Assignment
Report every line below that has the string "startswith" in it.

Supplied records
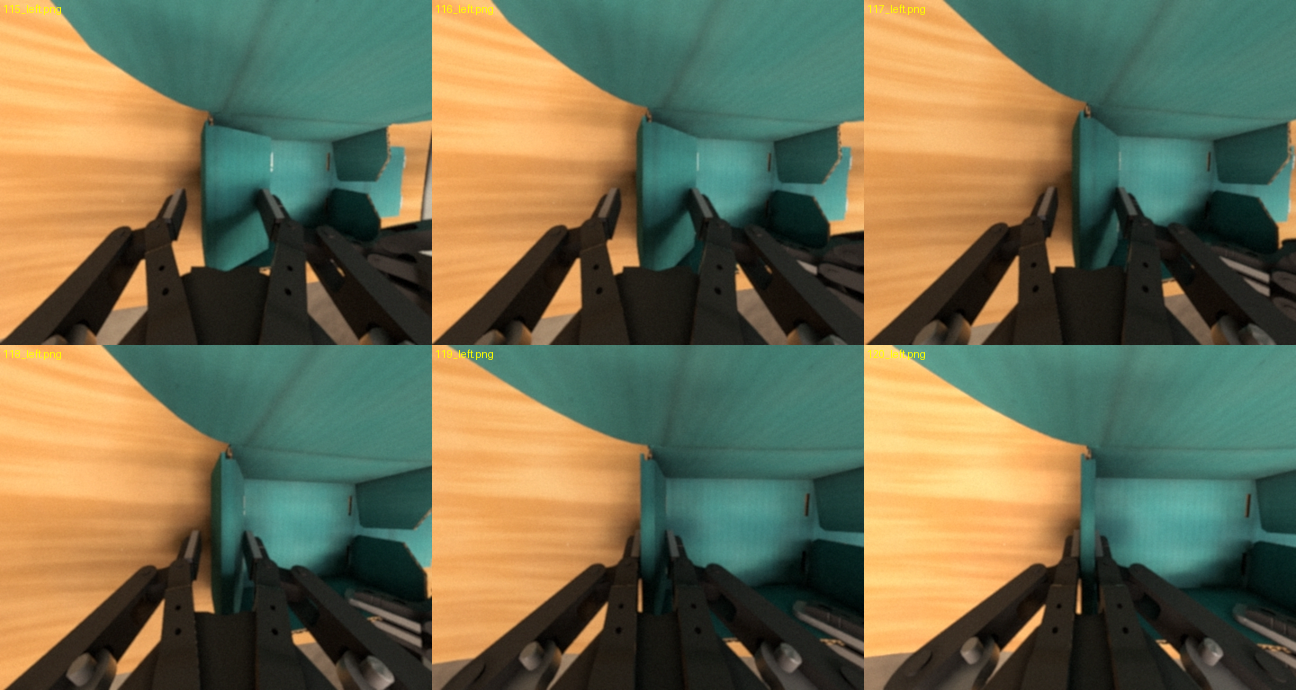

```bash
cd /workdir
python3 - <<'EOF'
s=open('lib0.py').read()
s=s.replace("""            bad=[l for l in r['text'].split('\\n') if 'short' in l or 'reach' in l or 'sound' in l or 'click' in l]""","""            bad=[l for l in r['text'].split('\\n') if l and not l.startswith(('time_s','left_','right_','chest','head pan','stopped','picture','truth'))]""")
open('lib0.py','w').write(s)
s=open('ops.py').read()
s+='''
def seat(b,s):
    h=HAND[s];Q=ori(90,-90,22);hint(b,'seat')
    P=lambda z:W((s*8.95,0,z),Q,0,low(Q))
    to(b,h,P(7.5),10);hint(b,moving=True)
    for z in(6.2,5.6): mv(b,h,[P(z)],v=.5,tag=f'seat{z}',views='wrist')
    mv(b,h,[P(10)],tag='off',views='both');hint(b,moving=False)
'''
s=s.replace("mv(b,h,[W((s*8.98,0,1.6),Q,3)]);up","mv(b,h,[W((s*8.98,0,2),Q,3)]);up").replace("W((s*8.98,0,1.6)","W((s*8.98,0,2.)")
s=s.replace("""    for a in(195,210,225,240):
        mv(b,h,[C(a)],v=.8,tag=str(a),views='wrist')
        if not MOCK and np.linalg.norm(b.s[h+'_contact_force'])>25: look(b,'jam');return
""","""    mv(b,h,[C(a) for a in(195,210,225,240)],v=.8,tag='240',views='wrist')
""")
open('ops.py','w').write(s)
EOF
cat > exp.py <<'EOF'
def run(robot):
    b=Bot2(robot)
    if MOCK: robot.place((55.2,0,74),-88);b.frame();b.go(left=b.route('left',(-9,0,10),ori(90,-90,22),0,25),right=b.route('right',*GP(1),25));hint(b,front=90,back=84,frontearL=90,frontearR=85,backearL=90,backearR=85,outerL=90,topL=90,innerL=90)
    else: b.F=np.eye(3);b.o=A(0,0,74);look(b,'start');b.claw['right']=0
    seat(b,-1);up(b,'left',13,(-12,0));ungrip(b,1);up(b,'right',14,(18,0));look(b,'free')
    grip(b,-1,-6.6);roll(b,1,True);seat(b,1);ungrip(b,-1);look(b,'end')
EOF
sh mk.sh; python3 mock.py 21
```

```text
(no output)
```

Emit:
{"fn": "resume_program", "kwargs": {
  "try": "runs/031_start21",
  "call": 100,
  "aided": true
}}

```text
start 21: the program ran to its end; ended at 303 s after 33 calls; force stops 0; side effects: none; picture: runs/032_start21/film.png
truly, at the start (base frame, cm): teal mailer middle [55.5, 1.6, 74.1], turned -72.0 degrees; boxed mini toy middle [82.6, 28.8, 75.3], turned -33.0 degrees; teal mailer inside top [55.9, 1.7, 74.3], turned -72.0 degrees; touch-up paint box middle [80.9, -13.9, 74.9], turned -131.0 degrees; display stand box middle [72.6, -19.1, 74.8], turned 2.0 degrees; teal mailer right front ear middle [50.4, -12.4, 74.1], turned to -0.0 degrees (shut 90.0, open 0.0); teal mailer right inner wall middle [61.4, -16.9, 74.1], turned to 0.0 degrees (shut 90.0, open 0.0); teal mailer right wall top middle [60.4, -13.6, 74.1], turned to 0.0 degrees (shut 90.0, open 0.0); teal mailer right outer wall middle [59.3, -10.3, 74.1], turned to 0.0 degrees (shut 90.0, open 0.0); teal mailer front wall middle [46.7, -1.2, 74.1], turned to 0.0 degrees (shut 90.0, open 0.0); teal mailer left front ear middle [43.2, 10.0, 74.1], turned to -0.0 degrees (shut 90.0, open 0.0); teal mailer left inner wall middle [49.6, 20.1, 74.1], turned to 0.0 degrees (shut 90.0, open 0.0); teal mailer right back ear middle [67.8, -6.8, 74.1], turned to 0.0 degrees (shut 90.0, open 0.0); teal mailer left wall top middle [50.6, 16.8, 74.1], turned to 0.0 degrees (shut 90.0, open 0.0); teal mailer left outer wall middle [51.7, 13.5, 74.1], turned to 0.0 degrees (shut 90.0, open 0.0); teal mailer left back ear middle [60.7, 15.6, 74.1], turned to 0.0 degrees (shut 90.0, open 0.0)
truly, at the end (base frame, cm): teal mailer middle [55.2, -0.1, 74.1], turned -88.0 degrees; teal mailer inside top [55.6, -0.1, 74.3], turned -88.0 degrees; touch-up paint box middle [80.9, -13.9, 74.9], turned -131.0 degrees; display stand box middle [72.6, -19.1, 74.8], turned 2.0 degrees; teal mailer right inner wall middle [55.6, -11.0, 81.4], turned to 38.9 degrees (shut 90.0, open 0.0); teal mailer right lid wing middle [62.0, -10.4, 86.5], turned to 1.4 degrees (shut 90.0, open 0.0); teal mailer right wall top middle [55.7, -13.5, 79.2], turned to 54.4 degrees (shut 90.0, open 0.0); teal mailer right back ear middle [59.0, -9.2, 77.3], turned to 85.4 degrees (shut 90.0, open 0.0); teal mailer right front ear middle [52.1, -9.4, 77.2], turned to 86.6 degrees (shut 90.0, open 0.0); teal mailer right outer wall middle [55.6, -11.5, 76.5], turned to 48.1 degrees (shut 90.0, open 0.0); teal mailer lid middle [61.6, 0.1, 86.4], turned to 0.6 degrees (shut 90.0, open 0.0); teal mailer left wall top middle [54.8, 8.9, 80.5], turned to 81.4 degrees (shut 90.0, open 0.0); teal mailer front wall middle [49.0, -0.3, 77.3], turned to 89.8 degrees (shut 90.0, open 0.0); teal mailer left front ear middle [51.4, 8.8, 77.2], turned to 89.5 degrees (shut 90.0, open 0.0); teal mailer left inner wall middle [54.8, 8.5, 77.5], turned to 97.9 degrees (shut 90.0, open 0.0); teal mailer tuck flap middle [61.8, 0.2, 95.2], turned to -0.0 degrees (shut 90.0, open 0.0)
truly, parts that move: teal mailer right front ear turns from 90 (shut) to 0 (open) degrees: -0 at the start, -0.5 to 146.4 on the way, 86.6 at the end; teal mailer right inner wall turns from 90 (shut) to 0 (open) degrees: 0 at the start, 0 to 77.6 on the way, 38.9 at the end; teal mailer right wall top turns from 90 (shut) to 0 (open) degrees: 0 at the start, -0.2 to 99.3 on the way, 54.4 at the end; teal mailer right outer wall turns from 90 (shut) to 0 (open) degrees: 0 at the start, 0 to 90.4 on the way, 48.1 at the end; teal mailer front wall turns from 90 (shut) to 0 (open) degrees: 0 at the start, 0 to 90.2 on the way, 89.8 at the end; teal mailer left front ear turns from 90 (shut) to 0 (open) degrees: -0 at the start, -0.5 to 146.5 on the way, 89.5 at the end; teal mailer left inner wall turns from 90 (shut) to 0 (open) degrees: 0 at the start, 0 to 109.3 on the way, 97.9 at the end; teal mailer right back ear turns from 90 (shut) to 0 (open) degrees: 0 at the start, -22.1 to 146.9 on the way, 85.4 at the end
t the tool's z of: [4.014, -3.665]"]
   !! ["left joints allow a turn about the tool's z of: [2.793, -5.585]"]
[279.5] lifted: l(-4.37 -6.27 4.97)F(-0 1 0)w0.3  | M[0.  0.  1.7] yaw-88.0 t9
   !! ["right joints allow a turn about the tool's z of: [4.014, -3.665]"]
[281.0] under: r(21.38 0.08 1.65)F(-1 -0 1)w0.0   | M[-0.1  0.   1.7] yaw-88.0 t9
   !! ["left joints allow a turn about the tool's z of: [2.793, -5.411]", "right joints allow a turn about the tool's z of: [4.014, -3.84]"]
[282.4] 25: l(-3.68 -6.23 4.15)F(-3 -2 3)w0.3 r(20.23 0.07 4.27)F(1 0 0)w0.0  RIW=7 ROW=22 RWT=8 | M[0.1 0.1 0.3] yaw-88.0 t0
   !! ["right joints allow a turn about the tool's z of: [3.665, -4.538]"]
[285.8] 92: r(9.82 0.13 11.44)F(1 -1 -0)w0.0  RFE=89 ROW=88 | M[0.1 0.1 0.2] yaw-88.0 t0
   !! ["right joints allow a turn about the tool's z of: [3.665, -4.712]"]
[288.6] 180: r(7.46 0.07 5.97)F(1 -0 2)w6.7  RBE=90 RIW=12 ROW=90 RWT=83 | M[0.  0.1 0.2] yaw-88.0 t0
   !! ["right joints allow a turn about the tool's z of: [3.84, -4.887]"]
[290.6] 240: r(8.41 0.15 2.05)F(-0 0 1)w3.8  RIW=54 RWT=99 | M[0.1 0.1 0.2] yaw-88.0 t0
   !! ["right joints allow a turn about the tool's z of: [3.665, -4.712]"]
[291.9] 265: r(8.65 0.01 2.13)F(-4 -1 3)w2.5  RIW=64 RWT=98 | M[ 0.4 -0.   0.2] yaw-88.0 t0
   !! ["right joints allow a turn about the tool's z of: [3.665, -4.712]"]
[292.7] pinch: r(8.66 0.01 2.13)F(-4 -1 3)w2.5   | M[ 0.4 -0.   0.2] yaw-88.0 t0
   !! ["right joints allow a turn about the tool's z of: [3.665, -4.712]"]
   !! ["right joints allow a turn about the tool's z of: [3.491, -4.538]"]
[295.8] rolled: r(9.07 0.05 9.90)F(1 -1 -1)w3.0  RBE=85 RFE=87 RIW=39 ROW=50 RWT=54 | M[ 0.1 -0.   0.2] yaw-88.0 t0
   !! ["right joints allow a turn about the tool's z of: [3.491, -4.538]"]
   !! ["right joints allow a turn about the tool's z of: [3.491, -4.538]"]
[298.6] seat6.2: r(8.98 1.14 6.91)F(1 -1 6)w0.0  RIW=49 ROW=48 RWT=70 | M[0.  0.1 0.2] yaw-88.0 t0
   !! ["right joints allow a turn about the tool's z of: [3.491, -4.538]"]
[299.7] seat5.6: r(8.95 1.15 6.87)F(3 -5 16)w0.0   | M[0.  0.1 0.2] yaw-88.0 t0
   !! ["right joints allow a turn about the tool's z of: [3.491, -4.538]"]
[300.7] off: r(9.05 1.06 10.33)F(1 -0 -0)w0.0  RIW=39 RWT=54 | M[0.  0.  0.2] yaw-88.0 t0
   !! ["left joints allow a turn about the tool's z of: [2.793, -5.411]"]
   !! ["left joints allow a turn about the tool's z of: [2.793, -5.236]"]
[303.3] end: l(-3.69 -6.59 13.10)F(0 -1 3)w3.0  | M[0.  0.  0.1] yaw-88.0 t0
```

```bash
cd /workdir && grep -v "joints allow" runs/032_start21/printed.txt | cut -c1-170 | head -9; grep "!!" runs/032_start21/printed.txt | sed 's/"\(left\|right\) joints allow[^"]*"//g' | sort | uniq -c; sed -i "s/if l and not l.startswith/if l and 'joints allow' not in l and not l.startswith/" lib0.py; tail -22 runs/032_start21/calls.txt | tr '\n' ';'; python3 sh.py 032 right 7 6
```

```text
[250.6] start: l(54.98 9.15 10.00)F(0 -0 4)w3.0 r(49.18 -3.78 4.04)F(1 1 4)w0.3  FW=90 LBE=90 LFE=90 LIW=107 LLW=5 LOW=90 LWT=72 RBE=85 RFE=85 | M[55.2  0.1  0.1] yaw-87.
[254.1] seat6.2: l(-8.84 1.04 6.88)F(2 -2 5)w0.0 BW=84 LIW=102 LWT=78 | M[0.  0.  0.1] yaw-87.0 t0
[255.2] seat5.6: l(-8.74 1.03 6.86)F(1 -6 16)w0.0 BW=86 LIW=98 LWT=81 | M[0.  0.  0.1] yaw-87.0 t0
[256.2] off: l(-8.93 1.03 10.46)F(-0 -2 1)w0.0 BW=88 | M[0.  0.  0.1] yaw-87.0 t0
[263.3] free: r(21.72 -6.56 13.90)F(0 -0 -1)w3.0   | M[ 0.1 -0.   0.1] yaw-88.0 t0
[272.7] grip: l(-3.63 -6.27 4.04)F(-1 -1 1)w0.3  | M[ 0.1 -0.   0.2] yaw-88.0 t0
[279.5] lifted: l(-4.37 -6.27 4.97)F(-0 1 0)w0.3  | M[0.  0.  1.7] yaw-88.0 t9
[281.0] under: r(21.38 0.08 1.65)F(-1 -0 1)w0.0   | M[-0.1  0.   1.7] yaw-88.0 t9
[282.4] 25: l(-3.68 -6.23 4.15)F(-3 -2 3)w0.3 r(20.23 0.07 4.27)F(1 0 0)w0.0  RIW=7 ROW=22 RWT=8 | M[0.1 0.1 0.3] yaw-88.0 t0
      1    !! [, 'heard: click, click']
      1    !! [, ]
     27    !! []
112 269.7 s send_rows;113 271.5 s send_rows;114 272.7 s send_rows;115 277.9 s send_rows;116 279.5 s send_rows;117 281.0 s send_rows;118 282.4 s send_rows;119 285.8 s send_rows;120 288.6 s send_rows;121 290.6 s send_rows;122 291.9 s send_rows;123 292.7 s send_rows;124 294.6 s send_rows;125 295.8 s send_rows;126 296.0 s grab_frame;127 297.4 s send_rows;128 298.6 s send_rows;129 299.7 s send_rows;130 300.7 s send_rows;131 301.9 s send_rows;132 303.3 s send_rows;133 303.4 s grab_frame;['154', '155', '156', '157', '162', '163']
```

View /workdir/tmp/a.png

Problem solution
s=s.replace("""            bad=[l for l in r['text'].split('\\n') if 'short' in l or 'reach' in l or 'sound' in l or 'click' in l]""","""            bad=[l for l in r['text'].split('\\n') if l and not l.startswith(('time_s','left_','right_','chest','head pan','stopped','picture','truth'))]""")
cd /workdir && grep -v "joints allow" runs/032_start21/printed.txt | cut -c1-170 | head -9; grep "!!" runs/032_start21/printed.txt | sed 's/"\(left\|right\) joints allow[^"]*"//g' | sort | uniq -c; sed -i "s/if l and not l.startswith/if l and 'joints allow' not in l and not l.startswith/" lib0.py; tail -22 runs/032_start21/calls.txt | tr '\n' ';'; python3 sh.py 032 right 7 6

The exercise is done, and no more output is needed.